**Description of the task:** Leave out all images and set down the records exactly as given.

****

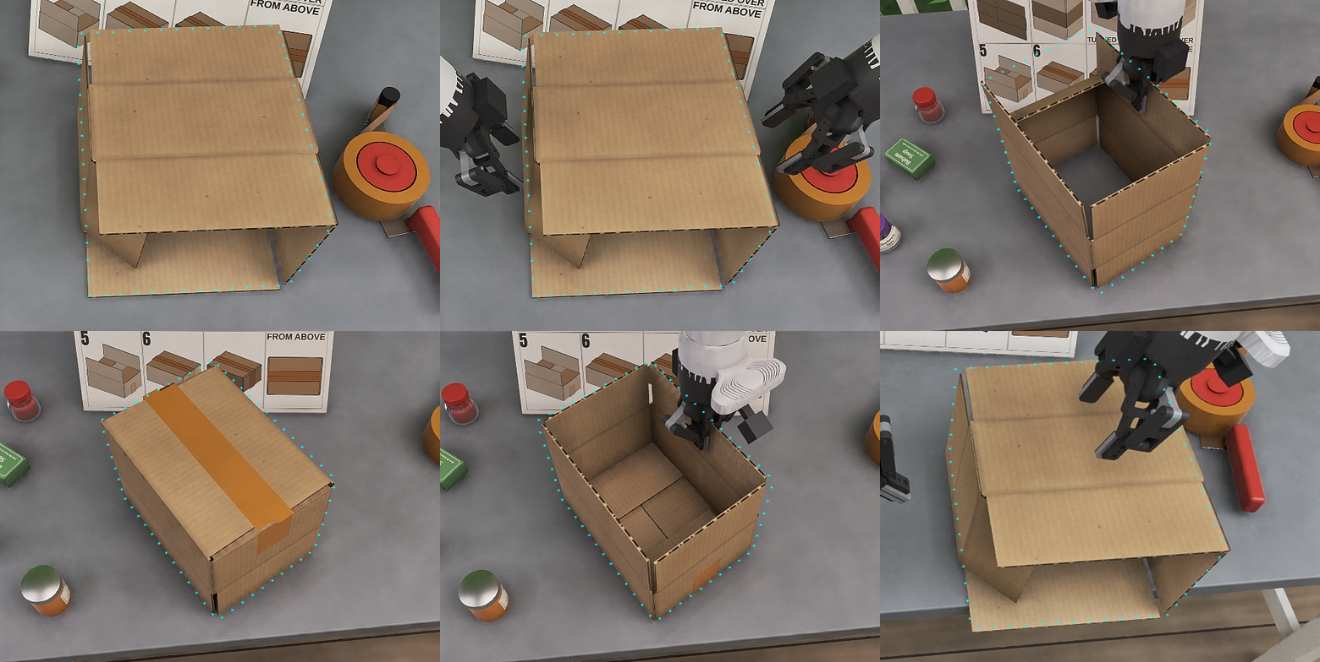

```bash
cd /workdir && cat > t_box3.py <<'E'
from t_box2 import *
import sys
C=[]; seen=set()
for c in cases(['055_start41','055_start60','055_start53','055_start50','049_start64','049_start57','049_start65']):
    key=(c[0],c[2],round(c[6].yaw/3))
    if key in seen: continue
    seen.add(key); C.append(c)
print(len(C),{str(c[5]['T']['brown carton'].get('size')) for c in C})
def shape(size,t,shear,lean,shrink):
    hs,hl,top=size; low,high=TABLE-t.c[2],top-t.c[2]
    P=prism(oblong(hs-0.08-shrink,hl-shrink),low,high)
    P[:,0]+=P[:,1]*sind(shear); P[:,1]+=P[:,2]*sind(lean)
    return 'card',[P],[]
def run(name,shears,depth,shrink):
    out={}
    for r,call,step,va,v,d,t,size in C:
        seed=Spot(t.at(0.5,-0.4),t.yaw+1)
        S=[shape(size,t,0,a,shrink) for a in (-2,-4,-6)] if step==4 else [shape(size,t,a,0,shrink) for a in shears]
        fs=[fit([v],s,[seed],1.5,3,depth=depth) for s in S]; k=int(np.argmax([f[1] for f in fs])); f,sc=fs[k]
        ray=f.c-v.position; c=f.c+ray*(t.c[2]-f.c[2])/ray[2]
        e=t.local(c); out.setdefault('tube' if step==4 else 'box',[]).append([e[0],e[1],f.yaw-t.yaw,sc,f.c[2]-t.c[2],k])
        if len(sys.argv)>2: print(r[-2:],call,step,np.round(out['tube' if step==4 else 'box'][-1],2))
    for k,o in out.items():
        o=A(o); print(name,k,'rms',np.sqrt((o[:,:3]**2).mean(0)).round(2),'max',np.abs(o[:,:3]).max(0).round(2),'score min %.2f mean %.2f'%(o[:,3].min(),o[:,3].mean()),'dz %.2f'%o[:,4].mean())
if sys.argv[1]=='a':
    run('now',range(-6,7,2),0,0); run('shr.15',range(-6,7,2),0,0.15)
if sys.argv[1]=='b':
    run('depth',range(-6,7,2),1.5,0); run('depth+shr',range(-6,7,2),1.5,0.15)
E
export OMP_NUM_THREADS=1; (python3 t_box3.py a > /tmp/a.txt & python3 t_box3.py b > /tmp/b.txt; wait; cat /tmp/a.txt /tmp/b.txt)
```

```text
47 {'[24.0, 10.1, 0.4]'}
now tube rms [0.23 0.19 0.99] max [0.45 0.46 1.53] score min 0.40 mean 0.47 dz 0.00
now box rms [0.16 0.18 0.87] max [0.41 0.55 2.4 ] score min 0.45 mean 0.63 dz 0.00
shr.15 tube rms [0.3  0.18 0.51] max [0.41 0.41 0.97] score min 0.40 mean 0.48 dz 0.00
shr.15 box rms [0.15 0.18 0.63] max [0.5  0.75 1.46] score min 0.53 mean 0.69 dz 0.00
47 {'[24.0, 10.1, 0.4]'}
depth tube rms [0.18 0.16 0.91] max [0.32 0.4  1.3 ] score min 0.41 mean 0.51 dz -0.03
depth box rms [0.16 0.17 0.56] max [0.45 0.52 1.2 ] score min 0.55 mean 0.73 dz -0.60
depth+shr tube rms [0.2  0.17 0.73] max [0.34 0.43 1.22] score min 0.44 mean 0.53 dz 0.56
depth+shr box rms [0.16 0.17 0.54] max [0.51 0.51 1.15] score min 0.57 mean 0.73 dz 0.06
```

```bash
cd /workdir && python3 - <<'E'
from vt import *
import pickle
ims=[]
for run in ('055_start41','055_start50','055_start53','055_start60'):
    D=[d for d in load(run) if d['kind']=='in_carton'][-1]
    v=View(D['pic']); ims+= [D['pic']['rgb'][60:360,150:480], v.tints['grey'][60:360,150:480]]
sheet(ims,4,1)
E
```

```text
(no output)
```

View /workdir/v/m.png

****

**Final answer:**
```bash
cd /workdir && cat > t_box3.py <<'E'
from t_box2 import *
import sys
C=[]; seen=set()
for c in cases(['055_start41','055_start60','055_start53','055_start50','049_start64','049_start57','049_start65']):
    key=(c[0],c[2],round(c[6].yaw/3))
    if key in seen: continue
    seen.add(key); C.append(c)
print(len(C),{str(c[5]['T']['brown carton'].get('size')) for c in C})
def shape(size,t,shear,lean,shrink):
    hs,hl,top=size; low,high=TABLE-t.c[2],top-t.c[2]
    P=prism(oblong(hs-0.08-shrink,hl-shrink),low,high)
    P[:,0]+=P[:,1]*sind(shear); P[:,1]+=P[:,2]*sind(lean)
    return 'card',[P],[]
def run(name,shears,depth,shrink):
    out={}
    for r,call,step,va,v,d,t,size in C:
        seed=Spot(t.at(0.5,-0.4),t.yaw+1)
        S=[shape(size,t,0,a,shrink) for a in (-2,-4,-6)] if step==4 else [shape(size,t,a,0,shrink) for a in shears]
        fs=[fit([v],s,[seed],1.5,3,depth=depth) for s in S]; k=int(np.argmax([f[1] for f in fs])); f,sc=fs[k]
        ray=f.c-v.position; c=f.c+ray*(t.c[2]-f.c[2])/ray[2]
        e=t.local(c); out.setdefault('tube' if step==4 else 'box',[]).append([e[0],e[1],f.yaw-t.yaw,sc,f.c[2]-t.c[2],k])
        if len(sys.argv)>2: print(r[-2:],call,step,np.round(out['tube' if step==4 else 'box'][-1],2))
    for k,o in out.items():
        o=A(o); print(name,k,'rms',np.sqrt((o[:,:3]**2).mean(0)).round(2),'max',np.abs(o[:,:3]).max(0).round(2),'score min %.2f mean %.2f'%(o[:,3].min(),o[:,3].mean()),'dz %.2f'%o[:,4].mean())
if sys.argv[1]=='a':
    run('now',range(-6,7,2),0,0); run('shr.15',range(-6,7,2),0,0.15)
if sys.argv[1]=='b':
    run('depth',range(-6,7,2),1.5,0); run('depth+shr',range(-6,7,2),1.5,0.15)
E
export OMP_NUM_THREADS=1; (python3 t_box3.py a > /tmp/a.txt & python3 t_box3.py b > /tmp/b.txt; wait; cat /tmp/a.txt /tmp/b.txt)
```

```text
47 {'[24.0, 10.1, 0.4]'}
now tube rms [0.23 0.19 0.99] max [0.45 0.46 1.53] score min 0.40 mean 0.47 dz 0.00
now box rms [0.16 0.18 0.87] max [0.41 0.55 2.4 ] score min 0.45 mean 0.63 dz 0.00
shr.15 tube rms [0.3  0.18 0.51] max [0.41 0.41 0.97] score min 0.40 mean 0.48 dz 0.00
shr.15 box rms [0.15 0.18 0.63] max [0.5  0.75 1.46] score min 0.53 mean 0.69 dz 0.00
47 {'[24.0, 10.1, 0.4]'}
depth tube rms [0.18 0.16 0.91] max [0.32 0.4  1.3 ] score min 0.41 mean 0.51 dz -0.03
depth box rms [0.16 0.17 0.56] max [0.45 0.52 1.2 ] score min 0.55 mean 0.73 dz -0.60
depth+shr tube rms [0.2  0.17 0.73] max [0.34 0.43 1.22] score min 0.44 mean 0.53 dz 0.56
depth+shr box rms [0.16 0.17 0.54] max [0.51 0.51 1.15] score min 0.57 mean 0.73 dz 0.06
```

```bash
cd /workdir && python3 - <<'E'
from vt import *
import pickle
ims=[]
for run in ('055_start41','055_start50','055_start53','055_start60'):
    D=[d for d in load(run) if d['kind']=='in_carton'][-1]
    v=View(D['pic']); ims+= [D['pic']['rgb'][60:360,150:480], v.tints['grey'][60:360,150:480]]
sheet(ims,4,1)
E
```

```text
(no output)
```

View /workdir/v/m.png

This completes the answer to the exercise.